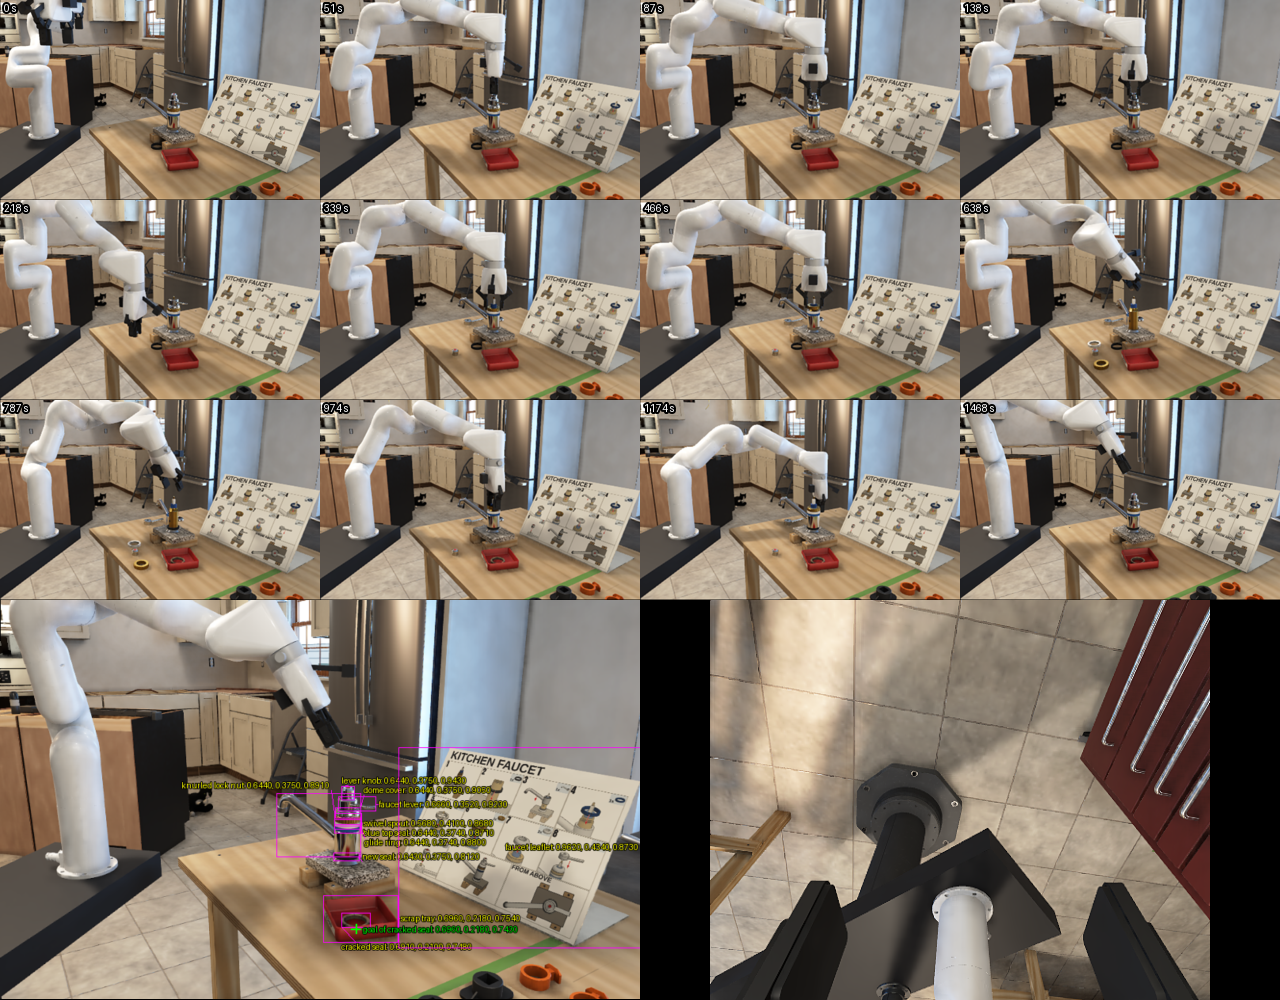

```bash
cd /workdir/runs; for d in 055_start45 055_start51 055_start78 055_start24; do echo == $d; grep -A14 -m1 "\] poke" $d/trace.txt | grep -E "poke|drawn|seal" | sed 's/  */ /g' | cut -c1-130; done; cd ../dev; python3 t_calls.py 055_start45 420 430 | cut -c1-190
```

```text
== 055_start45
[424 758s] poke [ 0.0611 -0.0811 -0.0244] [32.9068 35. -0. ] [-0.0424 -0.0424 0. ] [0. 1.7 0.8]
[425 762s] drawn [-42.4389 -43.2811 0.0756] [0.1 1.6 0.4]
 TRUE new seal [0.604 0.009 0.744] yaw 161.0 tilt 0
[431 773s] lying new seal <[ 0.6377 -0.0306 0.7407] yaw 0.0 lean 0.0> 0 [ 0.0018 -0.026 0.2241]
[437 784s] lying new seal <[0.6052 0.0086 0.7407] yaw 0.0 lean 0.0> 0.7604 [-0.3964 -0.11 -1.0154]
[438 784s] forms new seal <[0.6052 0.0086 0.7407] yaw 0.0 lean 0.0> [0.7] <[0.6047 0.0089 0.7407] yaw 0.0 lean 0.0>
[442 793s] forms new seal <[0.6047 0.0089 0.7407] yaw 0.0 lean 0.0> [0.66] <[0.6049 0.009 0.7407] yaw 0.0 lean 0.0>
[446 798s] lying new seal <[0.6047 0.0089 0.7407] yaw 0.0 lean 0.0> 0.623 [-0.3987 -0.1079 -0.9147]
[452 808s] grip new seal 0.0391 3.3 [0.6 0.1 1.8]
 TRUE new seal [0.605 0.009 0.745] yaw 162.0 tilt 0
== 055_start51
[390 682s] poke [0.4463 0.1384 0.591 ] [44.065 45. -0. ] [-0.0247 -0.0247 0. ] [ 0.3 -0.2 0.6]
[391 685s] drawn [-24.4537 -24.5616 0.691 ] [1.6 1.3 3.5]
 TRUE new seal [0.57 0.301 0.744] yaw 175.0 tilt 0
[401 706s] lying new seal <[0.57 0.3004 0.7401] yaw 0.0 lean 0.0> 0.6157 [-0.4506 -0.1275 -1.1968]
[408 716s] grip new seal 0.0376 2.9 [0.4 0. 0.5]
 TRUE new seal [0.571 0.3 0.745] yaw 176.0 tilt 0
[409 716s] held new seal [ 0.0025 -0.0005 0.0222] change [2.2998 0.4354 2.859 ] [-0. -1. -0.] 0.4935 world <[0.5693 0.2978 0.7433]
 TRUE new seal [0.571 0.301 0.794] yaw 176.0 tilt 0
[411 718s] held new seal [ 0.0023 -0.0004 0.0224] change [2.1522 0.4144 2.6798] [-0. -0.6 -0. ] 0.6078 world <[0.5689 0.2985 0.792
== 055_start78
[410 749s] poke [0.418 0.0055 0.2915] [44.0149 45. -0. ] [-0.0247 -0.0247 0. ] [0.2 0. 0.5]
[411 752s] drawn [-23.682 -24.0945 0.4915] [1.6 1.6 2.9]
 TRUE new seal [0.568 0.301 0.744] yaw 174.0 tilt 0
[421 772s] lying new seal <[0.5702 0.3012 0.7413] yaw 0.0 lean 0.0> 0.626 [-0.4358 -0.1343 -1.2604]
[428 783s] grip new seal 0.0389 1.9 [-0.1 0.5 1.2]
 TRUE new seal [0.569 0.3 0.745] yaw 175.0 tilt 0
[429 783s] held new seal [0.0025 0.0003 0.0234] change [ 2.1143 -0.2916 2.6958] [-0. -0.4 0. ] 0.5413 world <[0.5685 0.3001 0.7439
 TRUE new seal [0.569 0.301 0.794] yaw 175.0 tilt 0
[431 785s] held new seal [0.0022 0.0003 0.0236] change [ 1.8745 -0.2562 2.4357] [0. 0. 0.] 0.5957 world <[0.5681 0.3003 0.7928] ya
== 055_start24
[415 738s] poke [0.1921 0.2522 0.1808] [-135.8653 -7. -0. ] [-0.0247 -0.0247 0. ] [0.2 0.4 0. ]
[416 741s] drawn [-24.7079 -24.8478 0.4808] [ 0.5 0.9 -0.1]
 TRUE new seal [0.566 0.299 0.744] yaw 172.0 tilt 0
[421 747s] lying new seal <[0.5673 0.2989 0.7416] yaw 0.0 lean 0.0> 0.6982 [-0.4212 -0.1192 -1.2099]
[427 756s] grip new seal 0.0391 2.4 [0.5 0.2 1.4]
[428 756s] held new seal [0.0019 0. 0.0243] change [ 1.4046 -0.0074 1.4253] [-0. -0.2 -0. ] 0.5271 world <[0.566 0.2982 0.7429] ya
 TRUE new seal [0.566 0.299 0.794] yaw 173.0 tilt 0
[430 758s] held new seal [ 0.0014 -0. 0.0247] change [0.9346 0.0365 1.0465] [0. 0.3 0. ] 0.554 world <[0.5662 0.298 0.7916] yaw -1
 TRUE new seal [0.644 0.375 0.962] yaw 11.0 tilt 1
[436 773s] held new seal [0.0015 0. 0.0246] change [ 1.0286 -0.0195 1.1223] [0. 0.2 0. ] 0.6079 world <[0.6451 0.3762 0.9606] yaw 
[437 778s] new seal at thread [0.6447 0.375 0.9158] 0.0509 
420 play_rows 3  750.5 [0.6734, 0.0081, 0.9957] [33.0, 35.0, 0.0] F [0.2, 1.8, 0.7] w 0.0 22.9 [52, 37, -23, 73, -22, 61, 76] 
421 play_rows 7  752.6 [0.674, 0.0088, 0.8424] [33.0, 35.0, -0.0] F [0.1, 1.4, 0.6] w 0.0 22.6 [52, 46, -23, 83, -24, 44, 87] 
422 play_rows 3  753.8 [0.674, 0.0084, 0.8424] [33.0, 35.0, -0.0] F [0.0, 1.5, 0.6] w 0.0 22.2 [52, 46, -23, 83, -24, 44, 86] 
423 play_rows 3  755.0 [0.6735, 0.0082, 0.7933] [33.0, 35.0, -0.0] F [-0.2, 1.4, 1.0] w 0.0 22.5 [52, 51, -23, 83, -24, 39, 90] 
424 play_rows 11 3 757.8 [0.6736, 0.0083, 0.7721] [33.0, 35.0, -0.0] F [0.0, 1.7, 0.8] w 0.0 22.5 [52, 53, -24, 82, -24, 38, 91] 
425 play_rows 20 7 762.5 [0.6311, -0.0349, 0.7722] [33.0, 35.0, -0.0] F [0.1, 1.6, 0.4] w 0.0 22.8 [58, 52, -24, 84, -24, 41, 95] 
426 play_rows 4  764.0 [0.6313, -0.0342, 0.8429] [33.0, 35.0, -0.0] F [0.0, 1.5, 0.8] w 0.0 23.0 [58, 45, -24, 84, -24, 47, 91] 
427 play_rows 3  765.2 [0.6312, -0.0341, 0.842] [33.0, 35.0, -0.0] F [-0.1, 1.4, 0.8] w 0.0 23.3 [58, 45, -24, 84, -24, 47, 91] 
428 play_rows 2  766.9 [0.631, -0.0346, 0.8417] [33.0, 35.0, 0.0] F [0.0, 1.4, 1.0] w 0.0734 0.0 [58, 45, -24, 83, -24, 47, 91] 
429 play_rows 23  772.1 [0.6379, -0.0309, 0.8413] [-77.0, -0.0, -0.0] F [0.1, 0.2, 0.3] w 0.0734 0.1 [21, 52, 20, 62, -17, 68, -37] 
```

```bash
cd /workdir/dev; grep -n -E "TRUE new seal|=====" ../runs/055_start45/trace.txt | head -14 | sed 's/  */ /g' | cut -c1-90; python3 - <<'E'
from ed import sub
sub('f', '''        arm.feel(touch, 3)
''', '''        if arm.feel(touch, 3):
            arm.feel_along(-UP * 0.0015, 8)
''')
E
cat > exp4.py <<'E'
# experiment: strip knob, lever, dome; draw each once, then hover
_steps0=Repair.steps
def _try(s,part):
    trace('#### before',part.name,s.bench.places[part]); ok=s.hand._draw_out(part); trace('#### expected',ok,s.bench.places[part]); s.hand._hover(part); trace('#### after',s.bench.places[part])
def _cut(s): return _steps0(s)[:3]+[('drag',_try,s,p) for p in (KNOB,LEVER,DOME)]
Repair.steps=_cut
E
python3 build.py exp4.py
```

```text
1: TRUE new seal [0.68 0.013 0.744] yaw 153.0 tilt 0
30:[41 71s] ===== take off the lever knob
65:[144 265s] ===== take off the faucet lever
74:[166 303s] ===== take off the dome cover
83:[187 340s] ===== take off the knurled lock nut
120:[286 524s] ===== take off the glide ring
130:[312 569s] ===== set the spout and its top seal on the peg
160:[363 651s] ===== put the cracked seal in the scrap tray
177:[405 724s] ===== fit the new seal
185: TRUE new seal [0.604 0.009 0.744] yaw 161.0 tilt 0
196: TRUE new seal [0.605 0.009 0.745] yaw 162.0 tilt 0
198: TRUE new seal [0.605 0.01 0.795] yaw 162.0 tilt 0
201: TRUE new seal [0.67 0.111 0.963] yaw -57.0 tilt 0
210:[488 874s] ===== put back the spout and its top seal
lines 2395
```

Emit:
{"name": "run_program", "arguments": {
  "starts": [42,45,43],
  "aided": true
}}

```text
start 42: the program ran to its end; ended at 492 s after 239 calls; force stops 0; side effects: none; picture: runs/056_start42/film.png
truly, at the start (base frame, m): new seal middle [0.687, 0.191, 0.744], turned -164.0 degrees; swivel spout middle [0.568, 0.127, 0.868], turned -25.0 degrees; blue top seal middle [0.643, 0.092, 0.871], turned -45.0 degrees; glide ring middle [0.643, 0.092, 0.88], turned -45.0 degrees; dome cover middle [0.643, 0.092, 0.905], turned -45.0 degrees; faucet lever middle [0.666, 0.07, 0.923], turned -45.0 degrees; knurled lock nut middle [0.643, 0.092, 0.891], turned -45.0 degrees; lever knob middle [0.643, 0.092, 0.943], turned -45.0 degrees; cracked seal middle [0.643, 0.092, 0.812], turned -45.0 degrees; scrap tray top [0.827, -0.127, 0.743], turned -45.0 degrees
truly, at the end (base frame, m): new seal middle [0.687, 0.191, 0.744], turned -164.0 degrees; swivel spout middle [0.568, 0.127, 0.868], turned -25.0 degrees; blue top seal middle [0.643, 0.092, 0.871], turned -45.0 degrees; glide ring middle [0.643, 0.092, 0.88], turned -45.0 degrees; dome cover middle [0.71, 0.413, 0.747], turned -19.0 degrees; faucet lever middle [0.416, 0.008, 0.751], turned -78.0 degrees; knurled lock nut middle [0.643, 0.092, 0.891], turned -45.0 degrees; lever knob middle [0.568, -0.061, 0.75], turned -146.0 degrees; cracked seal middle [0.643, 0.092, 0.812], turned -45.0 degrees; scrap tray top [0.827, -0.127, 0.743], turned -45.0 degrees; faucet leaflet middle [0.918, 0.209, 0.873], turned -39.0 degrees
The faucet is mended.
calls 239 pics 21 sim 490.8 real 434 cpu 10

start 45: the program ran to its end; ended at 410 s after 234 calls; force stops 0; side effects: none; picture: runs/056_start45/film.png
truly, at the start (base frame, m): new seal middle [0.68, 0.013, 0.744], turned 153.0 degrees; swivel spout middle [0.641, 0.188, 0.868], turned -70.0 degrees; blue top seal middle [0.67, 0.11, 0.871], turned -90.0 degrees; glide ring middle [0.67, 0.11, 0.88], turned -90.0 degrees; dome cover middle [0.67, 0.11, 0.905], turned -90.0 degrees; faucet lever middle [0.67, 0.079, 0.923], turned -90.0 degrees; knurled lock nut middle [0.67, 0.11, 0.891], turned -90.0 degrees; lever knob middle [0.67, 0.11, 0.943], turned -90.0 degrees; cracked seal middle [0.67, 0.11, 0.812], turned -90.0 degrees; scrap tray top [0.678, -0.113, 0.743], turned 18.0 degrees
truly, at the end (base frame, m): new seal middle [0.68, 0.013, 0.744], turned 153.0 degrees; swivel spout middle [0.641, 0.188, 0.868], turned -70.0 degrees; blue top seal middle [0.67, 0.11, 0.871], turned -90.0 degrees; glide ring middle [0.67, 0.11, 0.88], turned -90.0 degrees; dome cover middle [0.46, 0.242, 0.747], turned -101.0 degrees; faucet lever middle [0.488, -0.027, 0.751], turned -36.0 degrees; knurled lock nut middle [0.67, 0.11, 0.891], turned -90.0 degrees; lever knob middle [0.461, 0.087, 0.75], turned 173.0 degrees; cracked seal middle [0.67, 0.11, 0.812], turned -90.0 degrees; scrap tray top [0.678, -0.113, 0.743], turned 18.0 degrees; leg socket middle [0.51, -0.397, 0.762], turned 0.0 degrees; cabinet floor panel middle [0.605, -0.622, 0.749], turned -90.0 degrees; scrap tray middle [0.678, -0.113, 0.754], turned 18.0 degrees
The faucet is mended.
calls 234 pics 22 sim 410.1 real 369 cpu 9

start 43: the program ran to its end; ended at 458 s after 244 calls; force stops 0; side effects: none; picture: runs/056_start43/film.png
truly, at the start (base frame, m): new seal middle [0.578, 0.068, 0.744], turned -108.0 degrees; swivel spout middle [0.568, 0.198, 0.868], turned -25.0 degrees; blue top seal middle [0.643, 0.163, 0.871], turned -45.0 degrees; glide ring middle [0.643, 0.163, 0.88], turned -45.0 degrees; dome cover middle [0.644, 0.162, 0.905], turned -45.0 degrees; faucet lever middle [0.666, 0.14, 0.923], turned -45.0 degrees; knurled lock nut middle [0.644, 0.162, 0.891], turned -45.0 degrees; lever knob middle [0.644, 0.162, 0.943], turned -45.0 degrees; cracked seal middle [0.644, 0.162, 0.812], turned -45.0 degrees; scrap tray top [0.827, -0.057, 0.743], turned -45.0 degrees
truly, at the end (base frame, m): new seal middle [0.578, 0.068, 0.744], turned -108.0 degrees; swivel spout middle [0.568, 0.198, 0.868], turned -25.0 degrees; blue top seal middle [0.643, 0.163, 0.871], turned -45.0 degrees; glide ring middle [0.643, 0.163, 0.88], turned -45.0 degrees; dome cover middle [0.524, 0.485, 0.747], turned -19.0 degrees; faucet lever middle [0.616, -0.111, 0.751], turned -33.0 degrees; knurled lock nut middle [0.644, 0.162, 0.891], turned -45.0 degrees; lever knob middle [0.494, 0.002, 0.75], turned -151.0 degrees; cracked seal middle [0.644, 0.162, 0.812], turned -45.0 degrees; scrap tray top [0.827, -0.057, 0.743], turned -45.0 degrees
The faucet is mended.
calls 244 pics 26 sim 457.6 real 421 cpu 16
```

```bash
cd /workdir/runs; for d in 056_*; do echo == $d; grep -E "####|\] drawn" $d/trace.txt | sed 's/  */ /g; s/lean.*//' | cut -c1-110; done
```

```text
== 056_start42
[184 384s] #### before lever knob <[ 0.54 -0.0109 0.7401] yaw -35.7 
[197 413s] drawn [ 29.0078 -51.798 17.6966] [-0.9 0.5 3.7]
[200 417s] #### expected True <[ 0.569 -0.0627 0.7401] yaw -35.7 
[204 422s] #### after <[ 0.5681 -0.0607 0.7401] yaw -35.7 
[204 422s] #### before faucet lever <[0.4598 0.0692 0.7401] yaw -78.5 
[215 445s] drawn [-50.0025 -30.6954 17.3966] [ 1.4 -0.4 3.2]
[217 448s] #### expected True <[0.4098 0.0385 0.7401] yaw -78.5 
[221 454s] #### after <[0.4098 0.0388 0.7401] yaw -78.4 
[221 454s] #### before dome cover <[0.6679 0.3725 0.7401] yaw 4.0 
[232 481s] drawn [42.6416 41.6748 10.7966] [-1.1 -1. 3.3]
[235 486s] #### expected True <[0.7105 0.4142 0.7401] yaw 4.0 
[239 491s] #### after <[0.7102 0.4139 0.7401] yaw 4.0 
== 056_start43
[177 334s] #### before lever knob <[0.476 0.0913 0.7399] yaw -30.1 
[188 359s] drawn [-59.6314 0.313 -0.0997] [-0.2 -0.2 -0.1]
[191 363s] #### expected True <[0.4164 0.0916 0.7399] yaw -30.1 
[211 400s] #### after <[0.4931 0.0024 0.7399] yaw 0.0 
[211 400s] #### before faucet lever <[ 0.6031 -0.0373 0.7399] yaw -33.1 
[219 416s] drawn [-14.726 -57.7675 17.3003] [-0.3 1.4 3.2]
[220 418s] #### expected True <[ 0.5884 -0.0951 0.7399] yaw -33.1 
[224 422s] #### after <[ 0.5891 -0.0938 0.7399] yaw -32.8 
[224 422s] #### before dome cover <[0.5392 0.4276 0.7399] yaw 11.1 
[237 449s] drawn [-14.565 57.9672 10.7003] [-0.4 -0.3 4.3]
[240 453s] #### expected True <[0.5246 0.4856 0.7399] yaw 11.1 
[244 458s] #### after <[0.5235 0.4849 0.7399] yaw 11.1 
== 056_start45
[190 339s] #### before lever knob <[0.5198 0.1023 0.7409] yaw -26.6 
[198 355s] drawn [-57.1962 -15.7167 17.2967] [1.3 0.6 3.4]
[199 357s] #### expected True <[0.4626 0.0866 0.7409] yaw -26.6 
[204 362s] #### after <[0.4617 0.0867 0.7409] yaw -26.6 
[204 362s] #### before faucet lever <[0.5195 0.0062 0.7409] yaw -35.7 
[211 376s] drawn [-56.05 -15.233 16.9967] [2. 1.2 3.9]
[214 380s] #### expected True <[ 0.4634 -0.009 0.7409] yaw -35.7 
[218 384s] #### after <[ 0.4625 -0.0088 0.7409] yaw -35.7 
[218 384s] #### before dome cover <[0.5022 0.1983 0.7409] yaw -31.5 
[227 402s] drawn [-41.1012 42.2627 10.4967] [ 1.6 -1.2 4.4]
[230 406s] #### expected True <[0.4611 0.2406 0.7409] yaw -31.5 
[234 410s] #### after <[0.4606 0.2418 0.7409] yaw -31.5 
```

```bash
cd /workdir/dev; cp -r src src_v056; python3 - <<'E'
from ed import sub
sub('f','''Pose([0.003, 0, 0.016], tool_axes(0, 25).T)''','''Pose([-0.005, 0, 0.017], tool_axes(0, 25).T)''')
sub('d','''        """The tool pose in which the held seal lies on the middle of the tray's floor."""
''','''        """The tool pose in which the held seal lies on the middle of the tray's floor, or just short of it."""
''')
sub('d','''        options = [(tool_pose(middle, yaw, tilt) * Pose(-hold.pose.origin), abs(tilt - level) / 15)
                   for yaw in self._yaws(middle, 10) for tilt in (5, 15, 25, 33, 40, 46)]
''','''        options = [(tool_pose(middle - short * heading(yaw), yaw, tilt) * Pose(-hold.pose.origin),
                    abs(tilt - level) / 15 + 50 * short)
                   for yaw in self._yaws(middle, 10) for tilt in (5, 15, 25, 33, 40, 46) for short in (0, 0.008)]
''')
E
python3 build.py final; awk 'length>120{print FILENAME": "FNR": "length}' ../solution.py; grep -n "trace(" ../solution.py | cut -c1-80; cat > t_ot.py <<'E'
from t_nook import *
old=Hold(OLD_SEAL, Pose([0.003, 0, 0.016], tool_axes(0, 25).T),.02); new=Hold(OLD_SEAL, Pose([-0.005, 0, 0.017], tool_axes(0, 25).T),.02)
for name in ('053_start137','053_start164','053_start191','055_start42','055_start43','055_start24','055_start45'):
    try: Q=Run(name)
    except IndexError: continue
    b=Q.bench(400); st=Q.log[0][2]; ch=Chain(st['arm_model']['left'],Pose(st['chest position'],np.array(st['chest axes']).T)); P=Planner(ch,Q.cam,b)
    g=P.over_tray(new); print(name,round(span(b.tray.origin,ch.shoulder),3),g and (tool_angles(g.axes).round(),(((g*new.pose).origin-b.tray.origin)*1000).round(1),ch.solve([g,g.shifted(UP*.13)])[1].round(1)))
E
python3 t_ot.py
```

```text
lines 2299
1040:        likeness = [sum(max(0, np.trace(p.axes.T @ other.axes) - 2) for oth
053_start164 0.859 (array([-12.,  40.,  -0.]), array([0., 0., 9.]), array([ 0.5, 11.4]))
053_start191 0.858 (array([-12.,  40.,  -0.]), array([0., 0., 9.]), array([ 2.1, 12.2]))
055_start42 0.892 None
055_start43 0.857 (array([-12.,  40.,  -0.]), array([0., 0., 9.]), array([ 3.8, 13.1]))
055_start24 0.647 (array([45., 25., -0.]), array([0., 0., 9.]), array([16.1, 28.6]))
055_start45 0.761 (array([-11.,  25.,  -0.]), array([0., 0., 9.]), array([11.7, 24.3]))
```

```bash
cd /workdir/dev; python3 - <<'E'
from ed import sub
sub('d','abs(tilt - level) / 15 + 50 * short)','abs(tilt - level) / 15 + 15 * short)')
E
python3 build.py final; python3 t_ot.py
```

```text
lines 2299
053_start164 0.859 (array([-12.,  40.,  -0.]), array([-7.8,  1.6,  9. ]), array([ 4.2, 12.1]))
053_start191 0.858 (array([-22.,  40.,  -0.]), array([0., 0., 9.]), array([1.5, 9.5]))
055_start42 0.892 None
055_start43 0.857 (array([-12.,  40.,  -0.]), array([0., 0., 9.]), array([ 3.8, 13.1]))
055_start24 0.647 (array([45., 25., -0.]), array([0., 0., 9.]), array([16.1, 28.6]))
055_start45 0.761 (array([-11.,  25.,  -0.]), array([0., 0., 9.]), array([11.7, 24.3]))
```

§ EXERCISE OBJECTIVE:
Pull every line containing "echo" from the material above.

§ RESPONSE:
cd /workdir/runs; for d in 055_start45 055_start51 055_start78 055_start24; do echo == $d; grep -A14 -m1 "\] poke" $d/trace.txt | grep -E "poke|drawn|seal" | sed 's/  */ /g' | cut -c1-130; done; cd ../dev; python3 t_calls.py 055_start45 420 430 | cut -c1-190
cd /workdir/runs; for d in 056_*; do echo == $d; grep -E "####|\] drawn" $d/trace.txt | sed 's/  */ /g; s/lean.*//' | cut -c1-110; done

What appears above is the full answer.